Ole kämpfte innerlich mit sich, und er entsann sich des Versprechens, das er dem Hirschmann gegeben hatte. „Du wirst mir Annina vollständig überlassen müssen.“ Darum hätte er jetzt die Berührung von Anninas Hand nicht ertragen, er musste sich innerlich von ihr distanzieren, demnächst würde sie dem Hirschmann gehören, und zwar ganz. Was auch immer das bedeutete.
Dann fasste er sich ein Herz. „Kommt“, sagte er, „wir schliessen uns denen doch einfach an“. Wenige Minuten später waren sie Teil der Hirschmann-Kommune, die sich tänzerisch durch den Wald bewegte, entlang einem verlassenen und überwucherten Pfad. Viele Frauen hatten nackte, bemalte Oberkörper, und ihre Brüste schwangen im Gleichtakt mit den dumpfen Trommeln. Einzelne waren sogar völlig nackt, ebenso die Männer, die alle eine auffällige Kopfbedeckung aus Fell trugen. Beim näheren Hinschauen waren es zurecht geschneiderte Rehkitzfelle. Annina schauderte. Viele hatten mystische Zeichen auf den Wangen, etliche Frauen hatten ihre Handrücken mit Henna-Ornamenten verschönert, etwas, dass sich Silja und Annina schon lange vorgenommen hatten. „Henna ist der Frau schönster Schmuck“, hatte ihnen einmal ein Marokkaner erklärt, als er den beiden Freundinnen Hennapulver und einen feinen Stift verkauft hatte. Silja hatte sich schon überlegt, ob sie sich einmal die Brüste mit Henna verzieren sollte, um Sven zu überraschen, und irgendwann würde sie es wohl tun.

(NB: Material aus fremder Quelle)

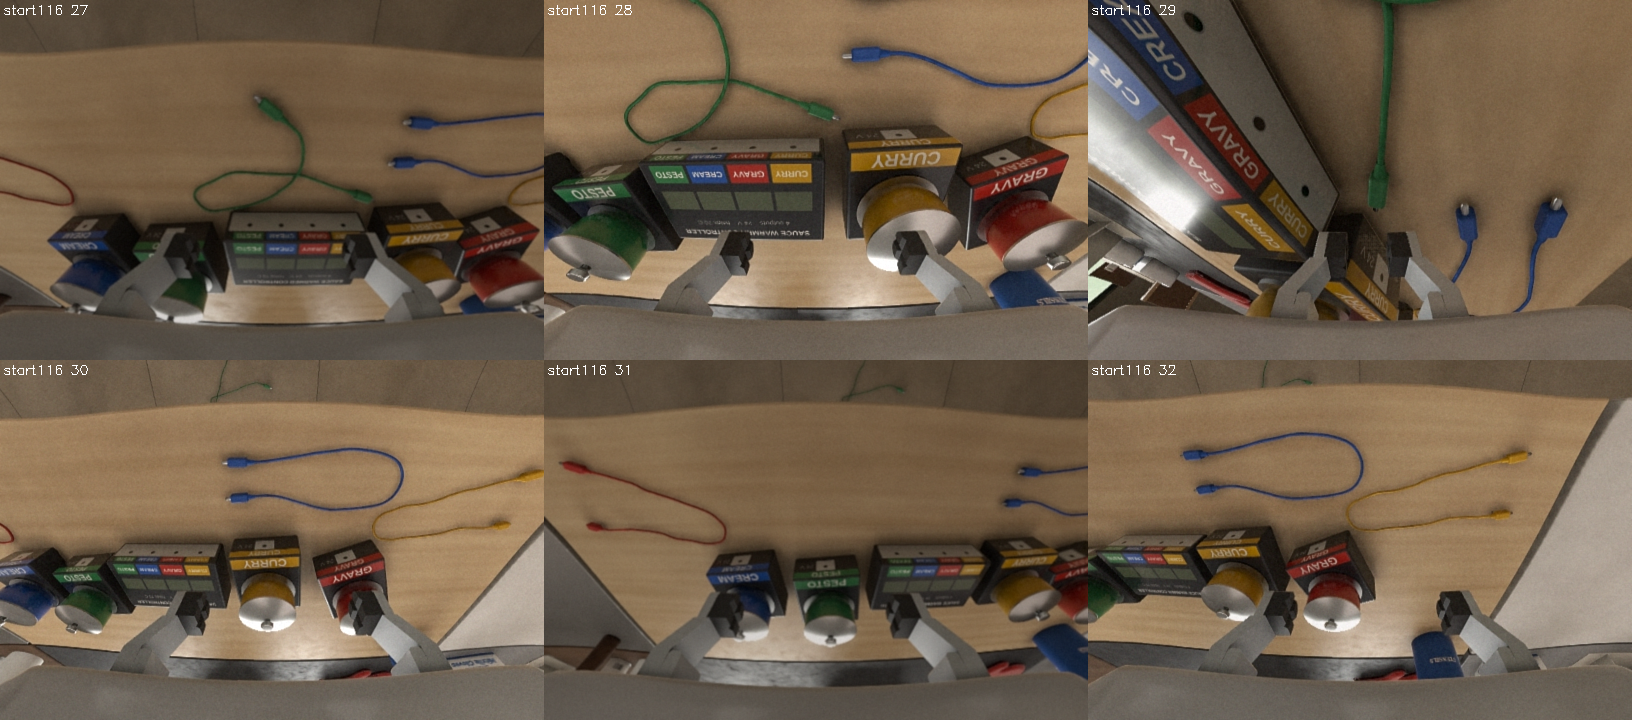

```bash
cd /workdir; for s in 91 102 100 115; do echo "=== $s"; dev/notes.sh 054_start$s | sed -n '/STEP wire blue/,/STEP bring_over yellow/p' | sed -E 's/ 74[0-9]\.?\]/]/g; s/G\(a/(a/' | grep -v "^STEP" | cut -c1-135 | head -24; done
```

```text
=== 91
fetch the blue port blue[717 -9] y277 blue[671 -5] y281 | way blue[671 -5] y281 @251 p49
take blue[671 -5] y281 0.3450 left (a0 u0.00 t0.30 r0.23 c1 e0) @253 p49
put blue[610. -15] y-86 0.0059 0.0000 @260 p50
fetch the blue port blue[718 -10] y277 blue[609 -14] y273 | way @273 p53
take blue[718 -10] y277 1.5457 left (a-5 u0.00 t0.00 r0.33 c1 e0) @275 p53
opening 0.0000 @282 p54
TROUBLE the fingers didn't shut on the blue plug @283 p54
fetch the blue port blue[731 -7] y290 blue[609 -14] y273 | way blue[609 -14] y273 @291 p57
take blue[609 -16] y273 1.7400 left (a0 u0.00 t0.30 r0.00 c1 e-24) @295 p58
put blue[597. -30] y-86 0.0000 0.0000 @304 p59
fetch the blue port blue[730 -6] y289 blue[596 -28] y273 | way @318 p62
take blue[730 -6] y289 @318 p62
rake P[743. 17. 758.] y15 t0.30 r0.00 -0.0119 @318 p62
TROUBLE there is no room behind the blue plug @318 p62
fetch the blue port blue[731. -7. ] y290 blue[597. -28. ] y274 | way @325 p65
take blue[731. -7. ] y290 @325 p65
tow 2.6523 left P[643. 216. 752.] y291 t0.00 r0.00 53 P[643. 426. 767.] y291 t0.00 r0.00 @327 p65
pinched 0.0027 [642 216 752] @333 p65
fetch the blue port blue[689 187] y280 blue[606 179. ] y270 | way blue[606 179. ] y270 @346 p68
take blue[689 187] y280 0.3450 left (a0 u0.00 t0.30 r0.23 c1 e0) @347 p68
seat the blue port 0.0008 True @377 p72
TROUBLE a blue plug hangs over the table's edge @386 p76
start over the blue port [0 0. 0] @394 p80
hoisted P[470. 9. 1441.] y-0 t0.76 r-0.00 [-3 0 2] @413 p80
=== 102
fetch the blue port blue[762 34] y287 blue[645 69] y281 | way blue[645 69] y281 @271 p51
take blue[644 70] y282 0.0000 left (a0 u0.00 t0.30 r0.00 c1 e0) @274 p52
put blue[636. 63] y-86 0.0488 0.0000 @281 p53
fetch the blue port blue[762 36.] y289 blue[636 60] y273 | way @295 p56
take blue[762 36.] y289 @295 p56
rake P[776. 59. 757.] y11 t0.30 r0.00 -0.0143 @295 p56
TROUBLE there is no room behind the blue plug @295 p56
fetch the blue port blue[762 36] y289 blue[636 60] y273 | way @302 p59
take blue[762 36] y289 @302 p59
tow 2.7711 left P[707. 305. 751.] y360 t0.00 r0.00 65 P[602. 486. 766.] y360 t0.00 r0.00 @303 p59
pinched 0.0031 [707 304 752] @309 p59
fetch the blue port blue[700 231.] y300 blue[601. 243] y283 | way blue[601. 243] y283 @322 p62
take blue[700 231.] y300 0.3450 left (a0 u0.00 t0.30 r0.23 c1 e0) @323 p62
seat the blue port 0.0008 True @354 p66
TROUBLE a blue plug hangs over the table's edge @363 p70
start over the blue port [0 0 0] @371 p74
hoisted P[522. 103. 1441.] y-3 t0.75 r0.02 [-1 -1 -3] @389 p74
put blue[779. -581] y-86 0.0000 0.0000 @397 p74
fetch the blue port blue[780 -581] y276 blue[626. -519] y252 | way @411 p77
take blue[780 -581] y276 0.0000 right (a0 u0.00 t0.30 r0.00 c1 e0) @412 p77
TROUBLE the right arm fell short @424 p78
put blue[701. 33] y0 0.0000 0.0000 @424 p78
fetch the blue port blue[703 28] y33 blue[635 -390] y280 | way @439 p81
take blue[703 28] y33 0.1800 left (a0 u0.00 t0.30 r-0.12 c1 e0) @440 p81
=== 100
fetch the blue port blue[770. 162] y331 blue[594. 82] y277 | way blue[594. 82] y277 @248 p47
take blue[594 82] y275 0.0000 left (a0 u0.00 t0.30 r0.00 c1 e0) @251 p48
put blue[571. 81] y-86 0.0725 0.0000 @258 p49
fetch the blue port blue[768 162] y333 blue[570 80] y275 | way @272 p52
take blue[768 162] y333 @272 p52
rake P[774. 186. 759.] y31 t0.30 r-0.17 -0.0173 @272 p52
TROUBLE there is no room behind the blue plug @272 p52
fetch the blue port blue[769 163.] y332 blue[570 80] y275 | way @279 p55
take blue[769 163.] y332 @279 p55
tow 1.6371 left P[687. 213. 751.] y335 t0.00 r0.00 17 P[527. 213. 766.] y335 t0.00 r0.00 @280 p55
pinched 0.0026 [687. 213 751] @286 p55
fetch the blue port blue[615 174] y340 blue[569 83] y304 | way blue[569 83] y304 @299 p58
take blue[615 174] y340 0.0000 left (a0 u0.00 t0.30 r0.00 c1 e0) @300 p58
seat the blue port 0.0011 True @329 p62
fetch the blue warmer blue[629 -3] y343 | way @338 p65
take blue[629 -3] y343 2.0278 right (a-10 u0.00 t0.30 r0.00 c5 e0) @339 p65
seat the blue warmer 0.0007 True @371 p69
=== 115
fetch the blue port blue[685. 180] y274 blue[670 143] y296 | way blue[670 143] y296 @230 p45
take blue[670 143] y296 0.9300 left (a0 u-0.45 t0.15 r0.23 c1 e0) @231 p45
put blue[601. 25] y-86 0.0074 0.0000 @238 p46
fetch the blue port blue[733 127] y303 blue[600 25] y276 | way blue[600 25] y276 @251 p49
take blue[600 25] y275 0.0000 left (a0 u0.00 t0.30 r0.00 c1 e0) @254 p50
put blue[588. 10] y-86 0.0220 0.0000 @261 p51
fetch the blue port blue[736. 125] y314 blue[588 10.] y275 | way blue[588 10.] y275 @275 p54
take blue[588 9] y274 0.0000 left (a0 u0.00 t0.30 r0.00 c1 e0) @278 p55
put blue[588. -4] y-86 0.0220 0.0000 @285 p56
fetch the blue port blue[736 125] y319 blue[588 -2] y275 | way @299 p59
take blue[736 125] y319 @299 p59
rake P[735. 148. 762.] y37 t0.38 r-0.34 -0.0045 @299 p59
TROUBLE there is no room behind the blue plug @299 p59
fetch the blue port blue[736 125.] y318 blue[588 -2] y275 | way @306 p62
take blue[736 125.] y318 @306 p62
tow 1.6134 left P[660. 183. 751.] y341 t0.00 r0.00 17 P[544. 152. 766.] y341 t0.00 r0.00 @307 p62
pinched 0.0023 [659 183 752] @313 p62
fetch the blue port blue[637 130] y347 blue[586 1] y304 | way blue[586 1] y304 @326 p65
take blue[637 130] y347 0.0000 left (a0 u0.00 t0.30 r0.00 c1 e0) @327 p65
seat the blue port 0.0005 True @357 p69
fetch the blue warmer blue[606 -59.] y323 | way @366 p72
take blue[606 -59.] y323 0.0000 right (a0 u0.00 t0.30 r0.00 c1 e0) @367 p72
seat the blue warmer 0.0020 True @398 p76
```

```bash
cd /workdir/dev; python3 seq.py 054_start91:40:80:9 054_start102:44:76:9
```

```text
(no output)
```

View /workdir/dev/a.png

Dann wurden die Vier im Reigen des Rhythmus mitgerissen, sie wurden Teil des Ganzen, Ole zog kräftig an einer Knille, die ihm ein junger Mann mit düsterem Blick gereicht hatte. Einige Frauen breiteten die Arme aus, drehten sich im Kreis, und die Männer tanzten um sie herum, Derwischen gleich. Bei aller Naturnähe hatte die Prozession etwas ausgesprochen Sexuelles an sich, eine Aura, eine Kraft, die Ihresgleichen suchte.